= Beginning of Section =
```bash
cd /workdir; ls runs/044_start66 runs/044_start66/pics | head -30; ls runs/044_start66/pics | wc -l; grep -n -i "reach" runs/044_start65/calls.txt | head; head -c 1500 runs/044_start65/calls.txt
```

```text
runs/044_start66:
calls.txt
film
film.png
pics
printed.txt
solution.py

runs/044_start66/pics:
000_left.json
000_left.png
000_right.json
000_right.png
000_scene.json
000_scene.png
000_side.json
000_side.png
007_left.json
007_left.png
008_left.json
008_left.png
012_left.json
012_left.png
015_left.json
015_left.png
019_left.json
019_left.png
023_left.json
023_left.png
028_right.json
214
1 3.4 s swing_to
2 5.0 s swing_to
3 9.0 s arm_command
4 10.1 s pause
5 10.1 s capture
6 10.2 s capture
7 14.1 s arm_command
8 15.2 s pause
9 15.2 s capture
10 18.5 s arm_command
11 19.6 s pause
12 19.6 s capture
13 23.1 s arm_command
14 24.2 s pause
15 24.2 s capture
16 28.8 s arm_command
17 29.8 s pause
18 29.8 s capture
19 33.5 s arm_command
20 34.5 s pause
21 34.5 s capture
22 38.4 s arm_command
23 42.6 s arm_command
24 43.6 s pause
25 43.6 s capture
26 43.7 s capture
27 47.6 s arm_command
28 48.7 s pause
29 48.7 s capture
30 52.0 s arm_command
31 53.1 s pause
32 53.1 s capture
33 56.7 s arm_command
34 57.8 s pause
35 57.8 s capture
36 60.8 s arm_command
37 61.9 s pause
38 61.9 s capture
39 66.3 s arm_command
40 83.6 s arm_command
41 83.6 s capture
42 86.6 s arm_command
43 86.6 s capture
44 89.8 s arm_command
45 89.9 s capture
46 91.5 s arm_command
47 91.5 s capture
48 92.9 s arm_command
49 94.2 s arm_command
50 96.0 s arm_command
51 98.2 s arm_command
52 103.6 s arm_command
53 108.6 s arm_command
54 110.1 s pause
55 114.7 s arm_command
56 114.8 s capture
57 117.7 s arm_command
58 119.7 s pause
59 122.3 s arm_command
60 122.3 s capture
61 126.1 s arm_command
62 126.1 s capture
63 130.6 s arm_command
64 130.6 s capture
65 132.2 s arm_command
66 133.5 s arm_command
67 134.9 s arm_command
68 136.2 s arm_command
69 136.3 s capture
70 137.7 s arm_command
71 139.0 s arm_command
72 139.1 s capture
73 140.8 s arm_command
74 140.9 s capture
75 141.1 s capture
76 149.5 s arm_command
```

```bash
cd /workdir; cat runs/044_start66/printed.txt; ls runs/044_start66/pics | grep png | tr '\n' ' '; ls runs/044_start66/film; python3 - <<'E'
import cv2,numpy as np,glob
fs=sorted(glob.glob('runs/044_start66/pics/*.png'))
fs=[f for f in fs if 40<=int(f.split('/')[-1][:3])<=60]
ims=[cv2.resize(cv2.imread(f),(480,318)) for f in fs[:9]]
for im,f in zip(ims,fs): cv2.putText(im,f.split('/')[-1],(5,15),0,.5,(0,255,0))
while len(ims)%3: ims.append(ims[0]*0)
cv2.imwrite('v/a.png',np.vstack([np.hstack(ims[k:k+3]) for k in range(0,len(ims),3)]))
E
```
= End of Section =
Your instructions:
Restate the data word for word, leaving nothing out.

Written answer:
```bash
cd /workdir; ls runs/044_start66 runs/044_start66/pics | head -30; ls runs/044_start66/pics | wc -l; grep -n -i "reach" runs/044_start65/calls.txt | head; head -c 1500 runs/044_start65/calls.txt
```

```text
runs/044_start66:
calls.txt
film
film.png
pics
printed.txt
solution.py

runs/044_start66/pics:
000_left.json
000_left.png
000_right.json
000_right.png
000_scene.json
000_scene.png
000_side.json
000_side.png
007_left.json
007_left.png
008_left.json
008_left.png
012_left.json
012_left.png
015_left.json
015_left.png
019_left.json
019_left.png
023_left.json
023_left.png
028_right.json
214
1 3.4 s swing_to
2 5.0 s swing_to
3 9.0 s arm_command
4 10.1 s pause
5 10.1 s capture
6 10.2 s capture
7 14.1 s arm_command
8 15.2 s pause
9 15.2 s capture
10 18.5 s arm_command
11 19.6 s pause
12 19.6 s capture
13 23.1 s arm_command
14 24.2 s pause
15 24.2 s capture
16 28.8 s arm_command
17 29.8 s pause
18 29.8 s capture
19 33.5 s arm_command
20 34.5 s pause
21 34.5 s capture
22 38.4 s arm_command
23 42.6 s arm_command
24 43.6 s pause
25 43.6 s capture
26 43.7 s capture
27 47.6 s arm_command
28 48.7 s pause
29 48.7 s capture
30 52.0 s arm_command
31 53.1 s pause
32 53.1 s capture
33 56.7 s arm_command
34 57.8 s pause
35 57.8 s capture
36 60.8 s arm_command
37 61.9 s pause
38 61.9 s capture
39 66.3 s arm_command
40 83.6 s arm_command
41 83.6 s capture
42 86.6 s arm_command
43 86.6 s capture
44 89.8 s arm_command
45 89.9 s capture
46 91.5 s arm_command
47 91.5 s capture
48 92.9 s arm_command
49 94.2 s arm_command
50 96.0 s arm_command
51 98.2 s arm_command
52 103.6 s arm_command
53 108.6 s arm_command
54 110.1 s pause
55 114.7 s arm_command
56 114.8 s capture
57 117.7 s arm_command
58 119.7 s pause
59 122.3 s arm_command
60 122.3 s capture
61 126.1 s arm_command
62 126.1 s capture
63 130.6 s arm_command
64 130.6 s capture
65 132.2 s arm_command
66 133.5 s arm_command
67 134.9 s arm_command
68 136.2 s arm_command
69 136.3 s capture
70 137.7 s arm_command
71 139.0 s arm_command
72 139.1 s capture
73 140.8 s arm_command
74 140.9 s capture
75 141.1 s capture
76 149.5 s arm_command
```

```bash
cd /workdir; cat runs/044_start66/printed.txt; ls runs/044_start66/pics | grep png | tr '\n' ' '; ls runs/044_start66/film; python3 - <<'E'
import cv2,numpy as np,glob
fs=sorted(glob.glob('runs/044_start66/pics/*.png'))
fs=[f for f in fs if 40<=int(f.split('/')[-1][:3])<=60]
ims=[cv2.resize(cv2.imread(f),(480,318)) for f in fs[:9]]
for im,f in zip(ims,fs): cv2.putText(im,f.split('/')[-1],(5,15),0,.5,(0,255,0))
while len(ims)%3: ims.append(ims[0]*0)
cv2.imwrite('v/a.png',np.vstack([np.hstack(ims[k:k+3]) for k in range(0,len(ims),3)]))
E
```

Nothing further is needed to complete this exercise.